I had always kept him informed of what I was doing. Several things happened that probably got him angry, and most of them were not my fault. But they came together in a way that made him feel I was the cause. For example, a program I wrote was not working and he assumed it was because I could not debug it. Actually it was because of software installed by the system administrator. Another problem was a page on a web site with out of date information, noticed by some one high up. I had done some programming for the web site but I have nothing to do with content. He felt I made him look bad because my program didn't work and the web site I had worked on had some incorrect content. Afterwards, I'm sure he realized how irrational that was. When the software was changed my program started to work again. And I explained to him I am not familiar with the content of the web sites, and he agreed that I was unlikely to notice a page being out of date. Especially since the content people had proof-read the sites and told me all the content was correct.
I really think he needed a scapegoat and there I was. I think it might be possible to turn this around, but it will be difficult to say the least. His ego wants him to see me as incompetent, even if his intellect knows I'm not.

Loser
Sunday, July 11, 2004

> The problem is they can easily blame a subordinate and get away with it.

I've seen that.

> My manager's boss knows nothing about what I do and would not be able to understand it anyway.

That's not good.  You need to say what you're doing using language he understands.

Is this your manager, or your manager's boss, you're talking about? In the latter case, your direct manager should be in the loop.

> Instead of saying "The project took too long because I forgot to order the hardware and Loser had to wait an extra 2 weeks."

By the way that would (and has in the past) showed up in all three of the kinds of emails that I send:

1) Project schedule: "Testing (after hardware is delivered)"
2) Weekly to-do list: "Cannot test this week because still waiting for hardware, therefore doing X and Y instead"
3) Semi-weekly status report: "- Testing (stalled: waiting for hardware)"

I'd also have asked him when the hardware will be delivered ... and asked him again if that day comes and it hasn't been delivered yet.

> look for chances to make him aware that he was wrong

Doing that isn't calculated to make him feel good about himself and his relationship with you ... it's "negative".

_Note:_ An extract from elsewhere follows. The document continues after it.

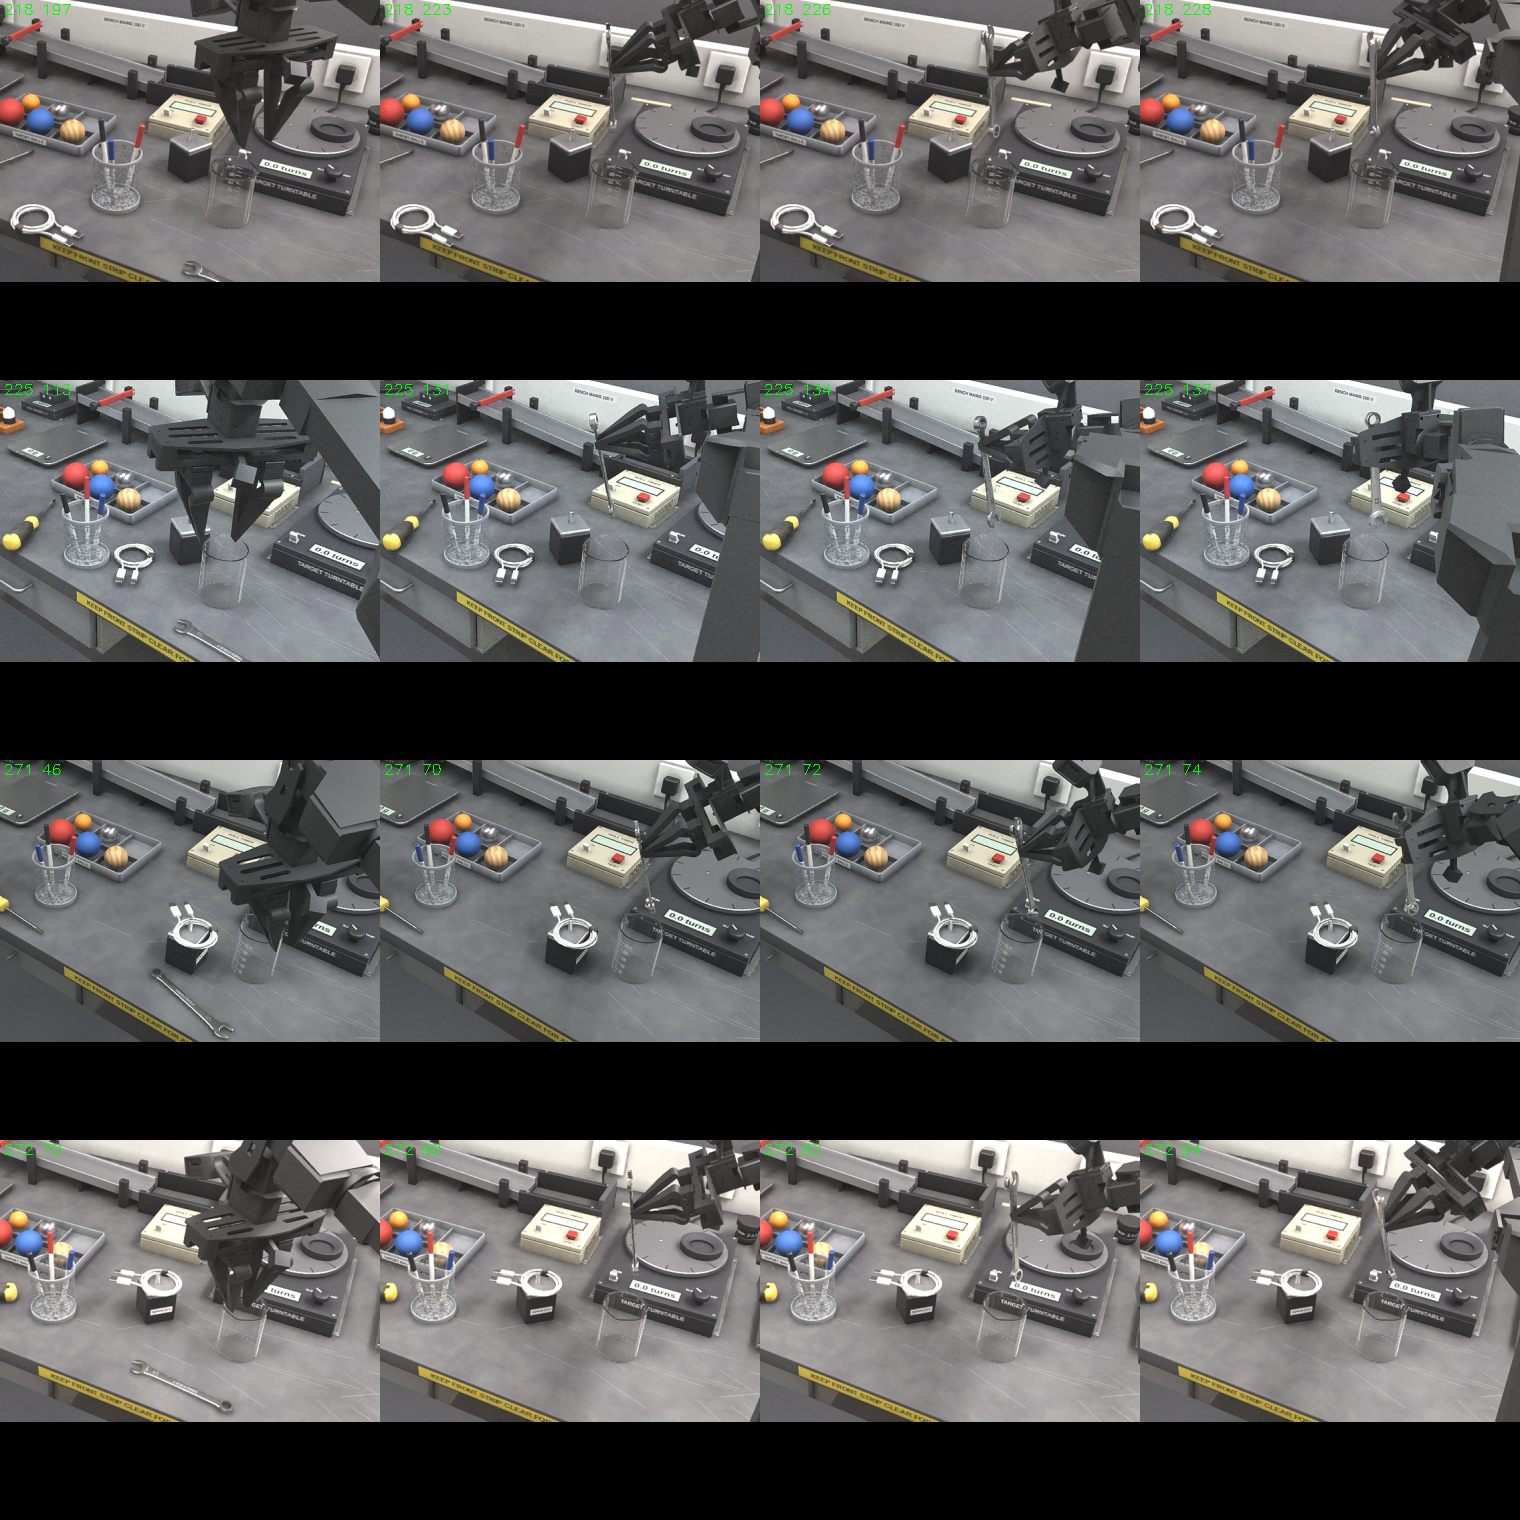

Better to be "positive", e.g. "make him feel that any troubles he may have had with you in the past are now behind you both, and that the two of you are working well together."

> work harder

I'm saying it might just be a matter of *communicating* more "effectively" (and/or more frequently).

Christopher Wells
Sunday, July 11, 2004

Christopher,
You are assuming, on every point, that I neglected to do something obvious. I think it's possible that I did everything more or less the way I should have. Sometimes crazy things happen. People naturally assume that when something lousy happens the person somehow deserved it. That's because you don't want to think lousy things can happen to you for absolutely no reason, no matter how hard you try to cover all the bases. You can't cover all the bases anyway.

Loser
Sunday, July 11, 2004

I think this is just bad treatment in general.  It's one thing for a manager to have specific problems with you and act to address them.  But to just ascribe frustration/a generally bad disposition towards you, is setting you up for failure.

Basically I don't think there's much you can do to change people once they adopt a general attitude towards you (no matter how misplaced), if it's not based in something concrete.  Because they can always set up an infinite number of "hoops" that you have to jump through before they'll change their minds.

There may be something specific he doesn't want to/can't tell you about.  And it's possibly something slimy. 

Or he's just an exceedingly-judgemental asshole, and you're ultimately better off not dealing with him in the long run.  Some managers will take single instances and extrapolate them out to your entire job performance, no matter how little perspective they have on your day-to-day accomplishments. 

Neither implication is good for you.  But it's worth considering that there's a reason why people are known to "schmooze" their way to the top of organizations.  It's basically marketing oneself to assholes who are apt to form broad judgements based on single interactions.

indeed
Sunday, July 11, 2004

One word:

Status Reports

OK, that's two.  Two words.  Always send a weekly status report, whether required or not.  ALWAYS.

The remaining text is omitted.